Since securing my RP, I have probably only knocked over around 150 kilometres, but it has been such a delight to ride so early in the piece that I feel positive that it shall continue to assert its usefulness and comfort in the months… make that years… to come! Technically, Rivet Cycle Works honor a six month return policy on all saddles, but as I have no idea where over the seas I will be in one month’s time, let alone six! I will have to trust that the Pearl is in fact a pearl in real life – its luster increasing with each ride.

Many thanks to Richard Ayling of Diggari Imports for his generous aid in suiting us with an alarming number of items, from the Rivet to Ortleib panniers and even a beautiful bell to boot!  (More reviews on these products to come). Make sure you get in contact with Diggari to give one a go!

Bottoms up!

Diggari Imports

  1. I find your criticism of Brooks England saddles interesting given that a Brooks has an adjusting bolt to re-tension the saddle, just as the one you review does. Not sure therefore how the Brooks seems to be inferior.
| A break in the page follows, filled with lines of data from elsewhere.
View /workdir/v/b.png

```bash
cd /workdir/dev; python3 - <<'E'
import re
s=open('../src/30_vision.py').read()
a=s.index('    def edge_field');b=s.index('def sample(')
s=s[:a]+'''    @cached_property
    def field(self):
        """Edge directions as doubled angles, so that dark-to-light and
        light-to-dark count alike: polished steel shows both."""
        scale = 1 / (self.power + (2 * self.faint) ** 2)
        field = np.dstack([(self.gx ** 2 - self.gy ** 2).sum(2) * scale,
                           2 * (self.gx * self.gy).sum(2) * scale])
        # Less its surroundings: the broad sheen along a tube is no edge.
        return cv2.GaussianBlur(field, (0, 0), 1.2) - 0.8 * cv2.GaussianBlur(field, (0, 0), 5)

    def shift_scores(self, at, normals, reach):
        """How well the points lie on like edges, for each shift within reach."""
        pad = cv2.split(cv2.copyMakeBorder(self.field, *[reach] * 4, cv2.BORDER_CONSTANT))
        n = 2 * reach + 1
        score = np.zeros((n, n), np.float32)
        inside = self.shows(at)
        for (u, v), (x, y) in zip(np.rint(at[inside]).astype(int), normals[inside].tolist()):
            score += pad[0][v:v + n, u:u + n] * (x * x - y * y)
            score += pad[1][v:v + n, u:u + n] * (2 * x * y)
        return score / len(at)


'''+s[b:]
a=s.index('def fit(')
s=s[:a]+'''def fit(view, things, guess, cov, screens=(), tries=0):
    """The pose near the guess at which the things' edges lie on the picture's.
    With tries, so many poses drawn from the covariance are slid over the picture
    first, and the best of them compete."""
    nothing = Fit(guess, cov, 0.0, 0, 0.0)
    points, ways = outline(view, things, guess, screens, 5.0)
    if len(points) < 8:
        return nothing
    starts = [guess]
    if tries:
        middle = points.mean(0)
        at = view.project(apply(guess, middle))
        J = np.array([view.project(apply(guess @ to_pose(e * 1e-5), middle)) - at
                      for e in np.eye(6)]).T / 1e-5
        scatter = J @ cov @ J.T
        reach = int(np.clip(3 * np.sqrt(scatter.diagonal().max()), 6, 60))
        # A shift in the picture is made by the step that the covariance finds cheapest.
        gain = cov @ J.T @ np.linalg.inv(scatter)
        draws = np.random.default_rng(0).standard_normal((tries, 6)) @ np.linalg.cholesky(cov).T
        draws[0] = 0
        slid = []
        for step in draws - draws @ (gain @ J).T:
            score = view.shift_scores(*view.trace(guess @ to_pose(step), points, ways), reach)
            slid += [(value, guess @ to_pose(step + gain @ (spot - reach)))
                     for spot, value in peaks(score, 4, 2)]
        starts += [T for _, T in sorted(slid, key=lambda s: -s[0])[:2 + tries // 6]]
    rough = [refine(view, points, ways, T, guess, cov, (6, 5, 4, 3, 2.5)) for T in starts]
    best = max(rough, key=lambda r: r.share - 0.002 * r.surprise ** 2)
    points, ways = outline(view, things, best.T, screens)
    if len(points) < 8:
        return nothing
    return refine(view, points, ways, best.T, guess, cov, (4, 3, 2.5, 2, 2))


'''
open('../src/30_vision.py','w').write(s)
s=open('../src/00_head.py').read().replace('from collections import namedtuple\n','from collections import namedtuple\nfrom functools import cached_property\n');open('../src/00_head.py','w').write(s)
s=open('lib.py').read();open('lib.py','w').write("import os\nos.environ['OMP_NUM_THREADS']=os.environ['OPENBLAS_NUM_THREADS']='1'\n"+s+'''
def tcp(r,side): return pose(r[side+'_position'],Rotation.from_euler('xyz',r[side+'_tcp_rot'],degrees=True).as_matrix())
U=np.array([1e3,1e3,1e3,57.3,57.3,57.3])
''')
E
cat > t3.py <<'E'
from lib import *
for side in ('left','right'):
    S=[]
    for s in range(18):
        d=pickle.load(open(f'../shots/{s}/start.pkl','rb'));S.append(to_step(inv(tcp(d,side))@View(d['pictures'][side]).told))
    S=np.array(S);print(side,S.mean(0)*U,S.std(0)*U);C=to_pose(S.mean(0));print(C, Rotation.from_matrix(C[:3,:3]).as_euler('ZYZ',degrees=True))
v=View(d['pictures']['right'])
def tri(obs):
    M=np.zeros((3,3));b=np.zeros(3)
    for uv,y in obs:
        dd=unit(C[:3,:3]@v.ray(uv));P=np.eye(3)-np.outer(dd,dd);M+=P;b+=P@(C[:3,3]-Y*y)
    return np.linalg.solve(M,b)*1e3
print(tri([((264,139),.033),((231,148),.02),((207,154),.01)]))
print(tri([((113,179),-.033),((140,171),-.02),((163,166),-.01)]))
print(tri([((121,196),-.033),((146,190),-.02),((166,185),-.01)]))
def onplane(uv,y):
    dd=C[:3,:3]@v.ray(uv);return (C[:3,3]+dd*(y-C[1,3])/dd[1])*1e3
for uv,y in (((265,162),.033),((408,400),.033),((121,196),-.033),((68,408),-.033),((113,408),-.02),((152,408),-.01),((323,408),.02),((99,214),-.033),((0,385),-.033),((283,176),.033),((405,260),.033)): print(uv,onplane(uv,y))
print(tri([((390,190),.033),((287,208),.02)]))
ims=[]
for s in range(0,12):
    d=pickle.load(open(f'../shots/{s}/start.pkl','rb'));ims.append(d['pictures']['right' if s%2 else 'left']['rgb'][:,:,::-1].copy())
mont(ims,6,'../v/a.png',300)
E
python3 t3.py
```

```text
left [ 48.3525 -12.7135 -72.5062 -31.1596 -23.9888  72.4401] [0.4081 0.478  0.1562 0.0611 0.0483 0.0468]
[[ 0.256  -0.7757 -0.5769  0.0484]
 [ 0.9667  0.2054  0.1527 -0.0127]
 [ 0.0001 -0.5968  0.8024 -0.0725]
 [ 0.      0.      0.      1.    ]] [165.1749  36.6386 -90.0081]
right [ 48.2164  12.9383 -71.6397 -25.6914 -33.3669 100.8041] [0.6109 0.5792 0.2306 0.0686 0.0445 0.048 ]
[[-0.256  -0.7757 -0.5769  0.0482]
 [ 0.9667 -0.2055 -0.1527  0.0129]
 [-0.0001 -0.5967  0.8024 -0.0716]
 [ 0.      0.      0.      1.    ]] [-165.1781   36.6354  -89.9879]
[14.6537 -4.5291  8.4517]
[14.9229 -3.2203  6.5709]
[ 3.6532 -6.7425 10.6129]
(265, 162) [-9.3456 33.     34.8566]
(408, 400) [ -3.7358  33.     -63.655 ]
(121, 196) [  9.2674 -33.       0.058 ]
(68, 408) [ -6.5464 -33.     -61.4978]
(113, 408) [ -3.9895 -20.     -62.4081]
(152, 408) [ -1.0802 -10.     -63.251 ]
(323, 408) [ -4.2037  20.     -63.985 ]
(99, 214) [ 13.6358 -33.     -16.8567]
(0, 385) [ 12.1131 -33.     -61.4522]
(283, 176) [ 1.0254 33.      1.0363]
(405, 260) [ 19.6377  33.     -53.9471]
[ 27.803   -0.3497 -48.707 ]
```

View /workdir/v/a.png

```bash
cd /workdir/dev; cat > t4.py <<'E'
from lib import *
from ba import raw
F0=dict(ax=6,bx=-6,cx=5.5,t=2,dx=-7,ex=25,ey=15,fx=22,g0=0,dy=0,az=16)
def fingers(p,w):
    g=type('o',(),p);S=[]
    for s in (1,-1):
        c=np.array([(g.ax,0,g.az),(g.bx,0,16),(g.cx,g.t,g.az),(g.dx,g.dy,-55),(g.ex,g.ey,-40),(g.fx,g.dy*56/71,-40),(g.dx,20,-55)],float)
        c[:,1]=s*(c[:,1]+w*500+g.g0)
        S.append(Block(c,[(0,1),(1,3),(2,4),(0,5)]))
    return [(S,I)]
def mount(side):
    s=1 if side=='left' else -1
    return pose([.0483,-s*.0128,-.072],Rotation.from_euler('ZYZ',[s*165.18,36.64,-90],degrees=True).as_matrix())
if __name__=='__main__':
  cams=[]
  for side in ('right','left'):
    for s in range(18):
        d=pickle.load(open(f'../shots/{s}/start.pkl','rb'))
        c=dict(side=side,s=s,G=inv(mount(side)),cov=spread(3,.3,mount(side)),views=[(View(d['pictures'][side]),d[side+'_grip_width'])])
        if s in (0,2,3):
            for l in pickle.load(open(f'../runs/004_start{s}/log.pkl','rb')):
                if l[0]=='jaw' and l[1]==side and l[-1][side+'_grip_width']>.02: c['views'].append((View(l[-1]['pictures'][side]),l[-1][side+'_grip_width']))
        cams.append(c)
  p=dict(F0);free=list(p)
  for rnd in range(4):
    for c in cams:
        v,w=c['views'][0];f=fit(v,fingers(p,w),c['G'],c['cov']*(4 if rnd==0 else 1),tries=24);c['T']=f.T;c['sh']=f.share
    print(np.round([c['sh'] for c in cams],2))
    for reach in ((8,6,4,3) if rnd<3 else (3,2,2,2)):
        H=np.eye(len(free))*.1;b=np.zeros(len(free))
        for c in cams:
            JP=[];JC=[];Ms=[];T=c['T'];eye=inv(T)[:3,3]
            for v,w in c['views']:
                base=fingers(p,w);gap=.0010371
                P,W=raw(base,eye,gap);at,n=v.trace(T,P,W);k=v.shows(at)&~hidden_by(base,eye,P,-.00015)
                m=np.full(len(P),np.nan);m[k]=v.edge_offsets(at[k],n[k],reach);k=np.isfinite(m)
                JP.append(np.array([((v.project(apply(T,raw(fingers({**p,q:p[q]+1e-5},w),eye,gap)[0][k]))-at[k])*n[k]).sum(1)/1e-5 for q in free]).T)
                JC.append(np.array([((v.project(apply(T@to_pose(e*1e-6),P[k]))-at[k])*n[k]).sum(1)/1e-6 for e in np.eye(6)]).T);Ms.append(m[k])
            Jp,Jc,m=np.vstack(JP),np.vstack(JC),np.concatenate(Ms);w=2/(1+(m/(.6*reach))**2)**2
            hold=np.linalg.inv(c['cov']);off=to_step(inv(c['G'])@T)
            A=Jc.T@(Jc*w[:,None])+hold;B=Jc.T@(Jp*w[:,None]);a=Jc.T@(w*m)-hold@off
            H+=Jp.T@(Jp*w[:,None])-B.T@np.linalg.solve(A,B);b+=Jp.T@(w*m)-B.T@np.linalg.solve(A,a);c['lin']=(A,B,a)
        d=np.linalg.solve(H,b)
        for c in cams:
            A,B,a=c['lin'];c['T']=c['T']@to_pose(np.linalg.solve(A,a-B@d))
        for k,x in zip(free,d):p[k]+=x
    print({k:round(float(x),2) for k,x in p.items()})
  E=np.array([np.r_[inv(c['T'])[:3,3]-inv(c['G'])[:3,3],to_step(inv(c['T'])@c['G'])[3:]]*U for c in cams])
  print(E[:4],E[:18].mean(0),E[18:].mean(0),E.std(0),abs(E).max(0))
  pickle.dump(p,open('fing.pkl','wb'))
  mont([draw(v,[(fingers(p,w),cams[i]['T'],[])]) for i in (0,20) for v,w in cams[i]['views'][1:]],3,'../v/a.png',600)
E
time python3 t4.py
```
Given their long history I think I will stick to my four saddles. Interesting review but.

  2. Thanks for the comment, Andrew. I think the main difference is in the way that the splay is limited by the adjoining plate instead of having extra lacing to rely on. I definitely don’t believe the Brooks is inferior however, nor should their wonderfully reliable and long-standing history be disregarded. Brooks just uses a different approach. I think, as the Rivet saddles are a relatively new design, they’ve tried to take the best from both worlds and invent from there. I shall try to review this review and ensure that it doesn’t come across as though I’m bagging the Brooks. Thanks again.